As you are driving all vehicle tires get hot from friction against the road and the psi increases in the tires in this process. This is normal and the tires are made to be able to hold that increase in tire pressure.  The Roadtrek tires are no different and the tire size and designation that Roadtrek puts on the Roadtreks are made to accommodate these changes in pressure as you drive.  The tires on the Roadtrek Chevy Express van are light truck tires.  They also need to have an "E" rating - not all tires do.  This is what allows the tires to be filled at high pressure to start with.  The tire size that came with my Roadtrek 2011 190 Popular is LT245/75R16/ELT - light truck     R- Speed rating     /E - what I have just referred to.

These are tires for a commercial light truck - a vehicle heavier than a car or regular van. This tire size is not limited to any one make of tires. What is important to know is if you go to a tire retailer's website and are looking at tires  - they often ask you fill in what year, make and  model is the van - in my case that would be a 2011 Chevy Express 3500 van.  Then they ask what tire size you want - and I put in LT245/75R16/E - as that is the size that was on my Roadtrek coming from the Roadtrek factory - and the correct tire for the Roadtrek.  What will come up on the tire website is "THAT TIRE IS NOT FOR THIS VEHICLE" and if I was buying tires for a regular, not a Roadtrek, Chevy 3500 or 2500 passenger or cargo van that would be correct. BUT we do not have a regular, passenger or cargo van - we have a converted Chevy 3500 or 2500 van that is now a Class B motorhome. And this size tire with all of its designations is what the Roadtrek needs to have. 

Now just to make this a little more confusing - (don't ya just hate when that happens?) - when I put in the size including the /E at the end - some tires came up with the right size BUT WITHOUT THE /E! So I had to make doubly sure that the tires I was looking to select and buy had the /E on the end. 

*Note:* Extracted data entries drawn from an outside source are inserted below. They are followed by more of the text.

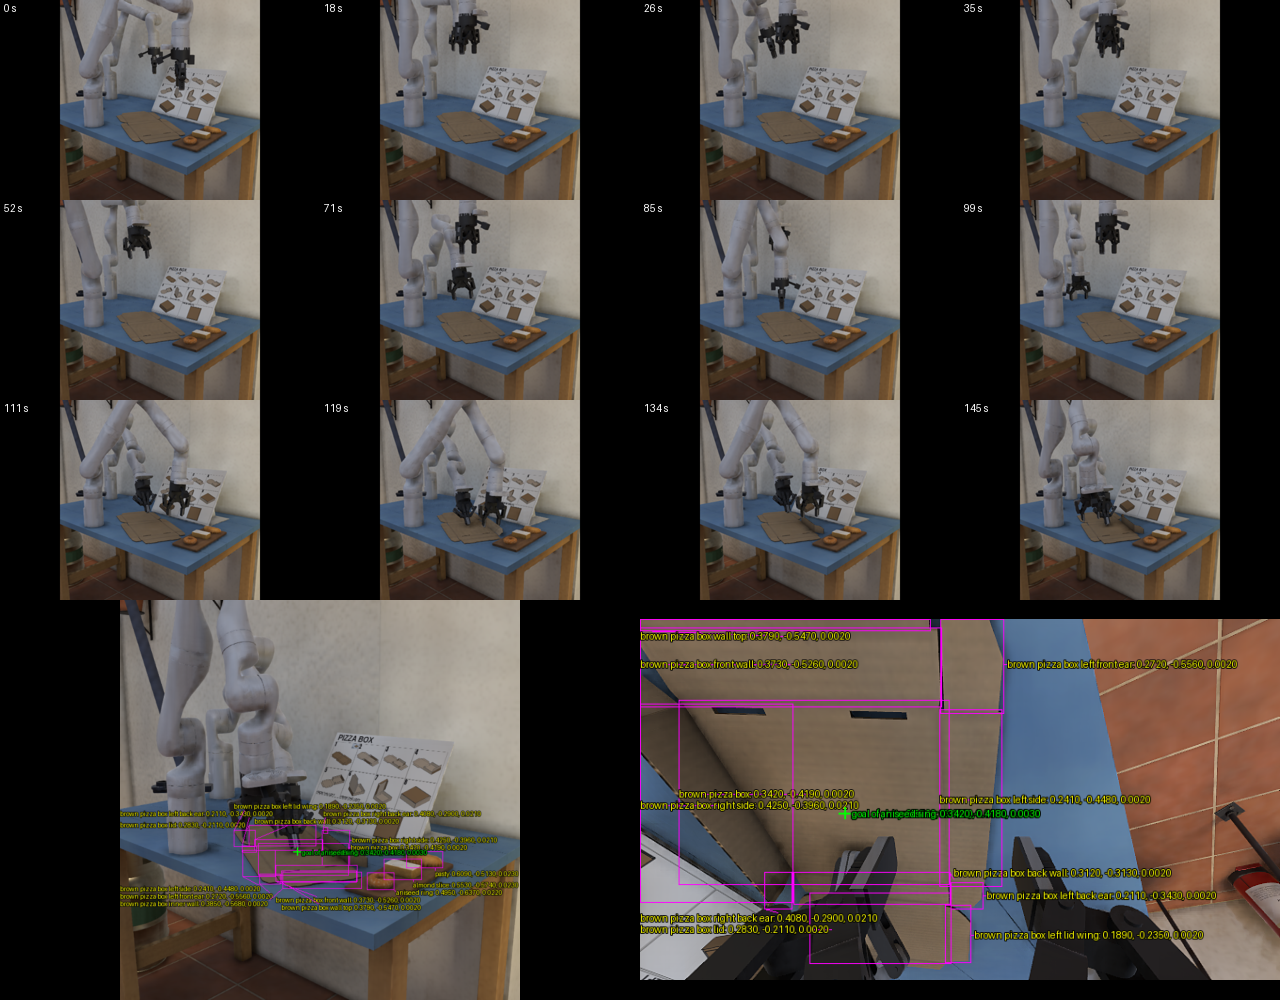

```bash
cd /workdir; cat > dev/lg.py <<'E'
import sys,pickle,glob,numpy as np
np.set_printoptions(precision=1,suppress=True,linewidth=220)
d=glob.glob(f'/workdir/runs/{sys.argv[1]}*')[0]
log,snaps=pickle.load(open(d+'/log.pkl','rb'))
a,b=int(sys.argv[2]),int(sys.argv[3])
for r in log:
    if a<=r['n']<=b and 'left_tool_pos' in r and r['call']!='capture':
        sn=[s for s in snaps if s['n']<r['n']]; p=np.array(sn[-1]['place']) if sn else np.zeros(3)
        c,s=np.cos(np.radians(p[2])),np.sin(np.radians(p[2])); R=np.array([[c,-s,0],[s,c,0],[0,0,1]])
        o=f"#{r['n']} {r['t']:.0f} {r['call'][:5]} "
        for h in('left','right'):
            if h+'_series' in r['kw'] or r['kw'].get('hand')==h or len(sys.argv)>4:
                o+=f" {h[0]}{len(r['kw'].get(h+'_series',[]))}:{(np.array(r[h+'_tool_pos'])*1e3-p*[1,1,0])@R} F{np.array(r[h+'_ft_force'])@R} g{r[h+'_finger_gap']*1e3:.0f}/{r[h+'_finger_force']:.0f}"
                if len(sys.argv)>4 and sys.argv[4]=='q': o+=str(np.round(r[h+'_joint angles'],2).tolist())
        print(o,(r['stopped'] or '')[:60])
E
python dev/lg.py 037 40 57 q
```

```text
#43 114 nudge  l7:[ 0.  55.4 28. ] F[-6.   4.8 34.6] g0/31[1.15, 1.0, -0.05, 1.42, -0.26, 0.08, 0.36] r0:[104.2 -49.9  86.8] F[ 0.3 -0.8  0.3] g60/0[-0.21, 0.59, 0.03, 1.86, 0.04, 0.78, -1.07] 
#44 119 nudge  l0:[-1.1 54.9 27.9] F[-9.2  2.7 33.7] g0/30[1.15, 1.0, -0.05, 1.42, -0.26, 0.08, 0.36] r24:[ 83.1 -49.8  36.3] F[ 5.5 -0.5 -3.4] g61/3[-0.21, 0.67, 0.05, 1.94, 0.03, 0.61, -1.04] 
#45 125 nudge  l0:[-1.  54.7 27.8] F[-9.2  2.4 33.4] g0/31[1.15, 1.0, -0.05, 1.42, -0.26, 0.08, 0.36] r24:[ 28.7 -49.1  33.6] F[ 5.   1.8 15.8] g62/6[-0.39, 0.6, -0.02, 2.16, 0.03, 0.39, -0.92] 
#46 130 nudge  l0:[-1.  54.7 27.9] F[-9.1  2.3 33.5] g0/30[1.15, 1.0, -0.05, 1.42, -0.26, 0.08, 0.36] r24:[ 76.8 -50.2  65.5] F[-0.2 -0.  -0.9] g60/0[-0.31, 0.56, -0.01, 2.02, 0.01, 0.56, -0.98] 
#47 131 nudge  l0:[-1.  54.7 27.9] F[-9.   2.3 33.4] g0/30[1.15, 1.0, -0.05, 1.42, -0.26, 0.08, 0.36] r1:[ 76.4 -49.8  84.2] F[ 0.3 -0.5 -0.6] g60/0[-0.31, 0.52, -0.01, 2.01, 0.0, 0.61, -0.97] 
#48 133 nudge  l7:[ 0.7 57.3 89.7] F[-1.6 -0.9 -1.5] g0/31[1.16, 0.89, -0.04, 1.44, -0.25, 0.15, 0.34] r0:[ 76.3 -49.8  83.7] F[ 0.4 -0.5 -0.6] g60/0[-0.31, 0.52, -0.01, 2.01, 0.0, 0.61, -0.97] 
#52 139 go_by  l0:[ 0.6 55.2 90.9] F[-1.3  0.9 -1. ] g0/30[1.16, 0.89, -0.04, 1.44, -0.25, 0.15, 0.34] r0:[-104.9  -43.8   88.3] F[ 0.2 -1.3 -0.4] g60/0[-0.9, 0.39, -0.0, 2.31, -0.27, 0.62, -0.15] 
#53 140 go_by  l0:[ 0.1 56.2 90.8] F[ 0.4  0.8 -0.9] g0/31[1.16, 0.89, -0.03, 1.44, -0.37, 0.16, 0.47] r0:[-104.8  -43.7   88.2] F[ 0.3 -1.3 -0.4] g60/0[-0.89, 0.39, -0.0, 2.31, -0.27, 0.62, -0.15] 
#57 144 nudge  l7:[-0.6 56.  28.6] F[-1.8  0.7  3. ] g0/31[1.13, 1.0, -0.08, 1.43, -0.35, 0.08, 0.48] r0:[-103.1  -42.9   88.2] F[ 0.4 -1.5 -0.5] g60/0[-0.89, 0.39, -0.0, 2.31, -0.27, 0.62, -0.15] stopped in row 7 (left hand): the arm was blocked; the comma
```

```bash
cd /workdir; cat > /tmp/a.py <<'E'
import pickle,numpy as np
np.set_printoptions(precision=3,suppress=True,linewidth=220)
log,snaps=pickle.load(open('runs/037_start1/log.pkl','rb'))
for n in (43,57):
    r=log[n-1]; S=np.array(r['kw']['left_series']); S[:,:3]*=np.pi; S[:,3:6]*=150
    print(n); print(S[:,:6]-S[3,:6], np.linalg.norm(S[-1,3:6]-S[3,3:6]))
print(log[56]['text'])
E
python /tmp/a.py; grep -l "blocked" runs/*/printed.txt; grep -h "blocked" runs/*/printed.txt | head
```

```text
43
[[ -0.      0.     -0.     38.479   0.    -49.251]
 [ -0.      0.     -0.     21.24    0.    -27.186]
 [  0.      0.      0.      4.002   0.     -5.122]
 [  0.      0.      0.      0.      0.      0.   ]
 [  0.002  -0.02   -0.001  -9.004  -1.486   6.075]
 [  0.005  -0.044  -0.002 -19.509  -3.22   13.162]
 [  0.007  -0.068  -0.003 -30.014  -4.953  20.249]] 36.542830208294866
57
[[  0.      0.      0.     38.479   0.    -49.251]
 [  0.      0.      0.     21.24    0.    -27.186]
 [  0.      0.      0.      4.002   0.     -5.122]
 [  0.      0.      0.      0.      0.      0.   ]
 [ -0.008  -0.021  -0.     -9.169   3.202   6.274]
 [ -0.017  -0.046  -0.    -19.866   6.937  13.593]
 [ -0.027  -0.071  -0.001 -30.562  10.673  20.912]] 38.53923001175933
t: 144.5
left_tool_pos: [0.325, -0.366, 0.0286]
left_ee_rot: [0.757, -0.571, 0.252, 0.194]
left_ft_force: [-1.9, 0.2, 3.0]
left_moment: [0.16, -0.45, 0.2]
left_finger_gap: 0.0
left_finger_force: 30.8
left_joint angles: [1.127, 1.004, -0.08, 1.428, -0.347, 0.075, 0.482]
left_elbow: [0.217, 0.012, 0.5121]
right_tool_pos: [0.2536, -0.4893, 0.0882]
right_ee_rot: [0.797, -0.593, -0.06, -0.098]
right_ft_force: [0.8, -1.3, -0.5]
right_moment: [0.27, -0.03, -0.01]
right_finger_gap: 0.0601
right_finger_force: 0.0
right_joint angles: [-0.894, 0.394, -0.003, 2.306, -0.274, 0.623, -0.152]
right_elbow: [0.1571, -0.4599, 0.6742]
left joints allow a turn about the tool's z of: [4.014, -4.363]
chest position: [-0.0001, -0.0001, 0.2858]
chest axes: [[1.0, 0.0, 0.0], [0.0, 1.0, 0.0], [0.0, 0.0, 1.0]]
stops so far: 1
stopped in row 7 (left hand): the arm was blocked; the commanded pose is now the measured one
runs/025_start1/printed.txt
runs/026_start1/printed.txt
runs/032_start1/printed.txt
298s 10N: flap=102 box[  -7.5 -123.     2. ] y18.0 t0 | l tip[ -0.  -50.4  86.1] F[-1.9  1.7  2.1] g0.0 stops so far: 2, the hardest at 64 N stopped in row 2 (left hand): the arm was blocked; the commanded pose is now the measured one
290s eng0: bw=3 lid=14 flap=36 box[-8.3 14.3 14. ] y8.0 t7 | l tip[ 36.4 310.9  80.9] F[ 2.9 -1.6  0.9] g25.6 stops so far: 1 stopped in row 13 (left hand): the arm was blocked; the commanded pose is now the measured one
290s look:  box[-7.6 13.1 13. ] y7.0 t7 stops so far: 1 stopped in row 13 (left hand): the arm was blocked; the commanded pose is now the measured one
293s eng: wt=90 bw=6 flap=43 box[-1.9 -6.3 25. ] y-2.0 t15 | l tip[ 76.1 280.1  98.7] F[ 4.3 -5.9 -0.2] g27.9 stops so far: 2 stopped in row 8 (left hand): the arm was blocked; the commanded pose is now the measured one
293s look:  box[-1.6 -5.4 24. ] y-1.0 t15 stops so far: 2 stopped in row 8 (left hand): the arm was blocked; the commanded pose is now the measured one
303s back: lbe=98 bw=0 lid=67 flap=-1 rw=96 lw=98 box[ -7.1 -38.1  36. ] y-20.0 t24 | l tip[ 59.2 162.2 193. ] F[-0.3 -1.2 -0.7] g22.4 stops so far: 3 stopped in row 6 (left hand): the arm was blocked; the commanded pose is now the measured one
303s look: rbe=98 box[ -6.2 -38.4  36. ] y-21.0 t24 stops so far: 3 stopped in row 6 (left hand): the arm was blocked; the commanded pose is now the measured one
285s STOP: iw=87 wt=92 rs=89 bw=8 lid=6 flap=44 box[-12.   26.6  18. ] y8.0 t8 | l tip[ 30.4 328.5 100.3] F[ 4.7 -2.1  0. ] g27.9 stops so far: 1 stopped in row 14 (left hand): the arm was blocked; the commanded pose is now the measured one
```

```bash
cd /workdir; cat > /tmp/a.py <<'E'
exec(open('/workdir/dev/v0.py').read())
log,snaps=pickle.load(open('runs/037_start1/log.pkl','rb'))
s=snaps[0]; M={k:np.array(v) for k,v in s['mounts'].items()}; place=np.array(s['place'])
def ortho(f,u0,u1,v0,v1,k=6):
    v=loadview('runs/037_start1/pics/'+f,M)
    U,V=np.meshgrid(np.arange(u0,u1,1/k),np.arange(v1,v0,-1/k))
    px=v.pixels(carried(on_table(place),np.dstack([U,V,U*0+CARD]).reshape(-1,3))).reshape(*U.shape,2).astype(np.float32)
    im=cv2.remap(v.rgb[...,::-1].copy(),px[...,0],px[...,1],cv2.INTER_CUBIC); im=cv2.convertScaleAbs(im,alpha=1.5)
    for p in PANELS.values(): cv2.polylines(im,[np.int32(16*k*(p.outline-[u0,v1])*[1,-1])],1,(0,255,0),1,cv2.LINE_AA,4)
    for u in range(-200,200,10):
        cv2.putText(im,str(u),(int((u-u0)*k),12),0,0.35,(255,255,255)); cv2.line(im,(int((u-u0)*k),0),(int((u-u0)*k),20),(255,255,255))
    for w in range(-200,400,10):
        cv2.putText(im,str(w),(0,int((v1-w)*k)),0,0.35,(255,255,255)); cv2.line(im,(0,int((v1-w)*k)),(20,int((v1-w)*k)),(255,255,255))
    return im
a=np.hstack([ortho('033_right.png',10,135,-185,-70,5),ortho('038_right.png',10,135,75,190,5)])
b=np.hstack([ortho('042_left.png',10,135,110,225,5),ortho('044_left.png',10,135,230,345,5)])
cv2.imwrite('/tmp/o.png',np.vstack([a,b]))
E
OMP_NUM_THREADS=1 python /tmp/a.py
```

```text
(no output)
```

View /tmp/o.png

Everyone has their preferences about what brand of tires they like and I am not going to get into what brand I like and why - or why this one is better than that one. So I leave brand up to you! The other decision to make when looking at these tires in this size is some are "All Season" tires - and they are good in different weather conditions - rain, snow, ice.   Other tires in this size are "All Terrain" tires - these are tires that are made for off road driving and may or may not be best when it comes to different weather conditions - some are and some may not be. When I was looking to get new tires for my Roadtrek I found a tire that I liked that was All Terrain - and since in the mud the Roadtrek is heavy and can sink (don't ask), I thought it would be a good idea to have that type of tire.  When I went to buy the tires and I was speaking with the tire shop manager and said I was interested in those tires he asked me how much off road driving do you do - and do you do more highway driving than off road driving.  Well, honestly, the extent of off road driving my Roadtrek has done is driving on gravel roads in campgrounds and onto gravel campsites, and an occasional grass field - which I will no longer drive onto if it has been recently raining. I told him 95% of the driving my Roadtrek does is on paved roads and highways. His advice was buy the All Weather tires instead of the All Terrain tire because the All Terrain tire will be a rough ride on a paved road and the All Season tire will be a much smoother ride.  There was a model of the tire I was looking at that was All Season - and less money - and that is what I bought and had put on. So far they have been good.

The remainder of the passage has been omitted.